SpaceX is a huge step closer to flying its enormous Starship spaceship into orbit, conducting an engine-firing test at the launch pad on Thursday.
Thirty-one of the 33 first-stage booster engines ignited simultaneously for roughly 10 seconds in south Texas. The crew switched off one engine before delivering the firing order and another engine shut down—”but still enough engines to achieve orbit!” tweeted SpaceX’s Elon Musk.
Musk predicts Starship’s first orbital test flight may occur as soon as March, assuming the test analyses and final preparations go well.
The booster stayed fastened to the pad as intended throughout the test. There were no evidence of substantial damage to the launch tower.
NASA is banking on Starship to take passengers to the surface of the moon in a few years, hooking up with its Orion spacecraft in lunar orbit. Further down the line, Musk plans to utilise the enormous Starships to bring crowds to Mars.
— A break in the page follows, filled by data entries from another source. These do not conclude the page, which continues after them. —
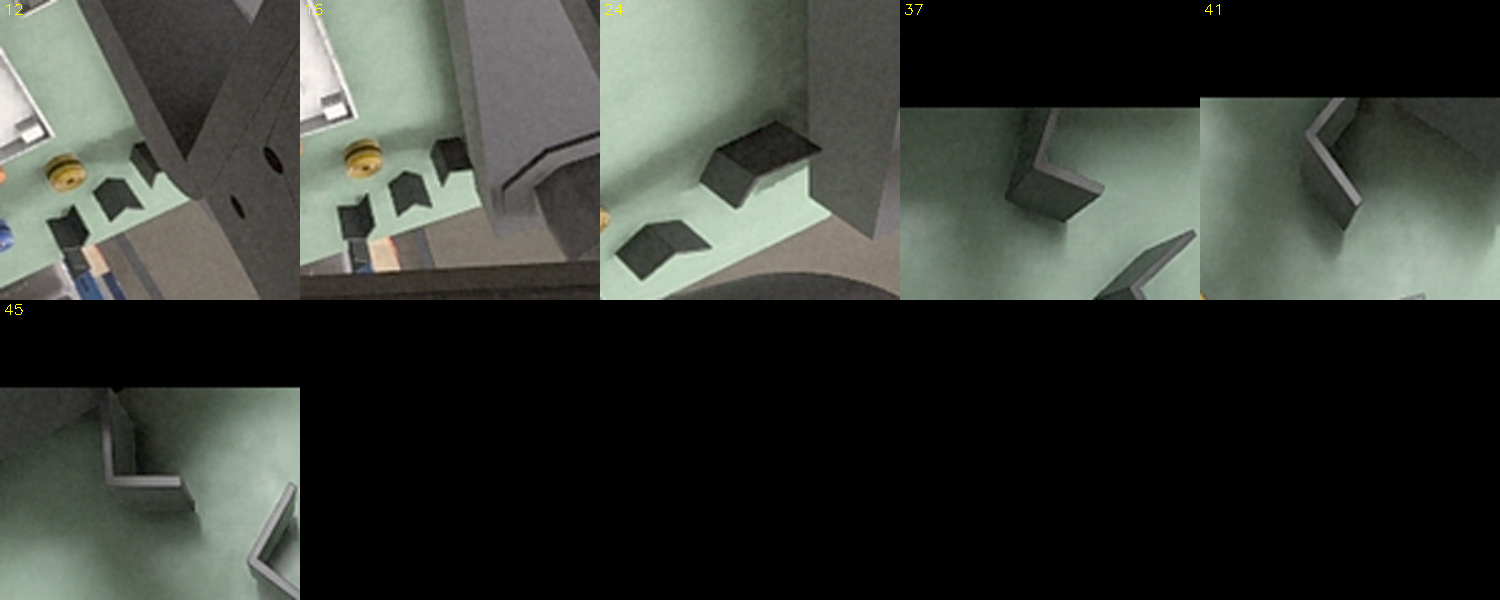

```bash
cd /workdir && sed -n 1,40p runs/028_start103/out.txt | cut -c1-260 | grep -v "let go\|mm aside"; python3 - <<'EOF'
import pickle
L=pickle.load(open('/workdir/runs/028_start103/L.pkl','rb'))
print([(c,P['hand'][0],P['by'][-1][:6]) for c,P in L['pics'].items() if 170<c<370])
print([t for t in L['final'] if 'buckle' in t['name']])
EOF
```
Only the first-stage Super Heavy booster, towering 230 feet (69 metres) tall, was employed for Thursday’s test. The futuristic second stage—the component that will really land on the moon and Mars—was in the hangar getting ready for takeoff.
Altogether, Starship towers 394 feet (120 metres), making it the tallest and most powerful rocket ever constructed. It’s capable of producing 17 million pounds of liftoff force, roughly twice that of NASA’s moon rocket that flew an empty capsule to the moon and returned late last year.
SpaceX ignited up to 14 Starship engines last autumn and performed a fuelling test at the pad this month.
Flocks of birds fled as Starship’s engines came alive and threw thick black plumes of smoke over the Starship launch facility, called Starbase. It’s situated in the southernmost part of Texas near the community of Boca Chica, close to the Mexican border.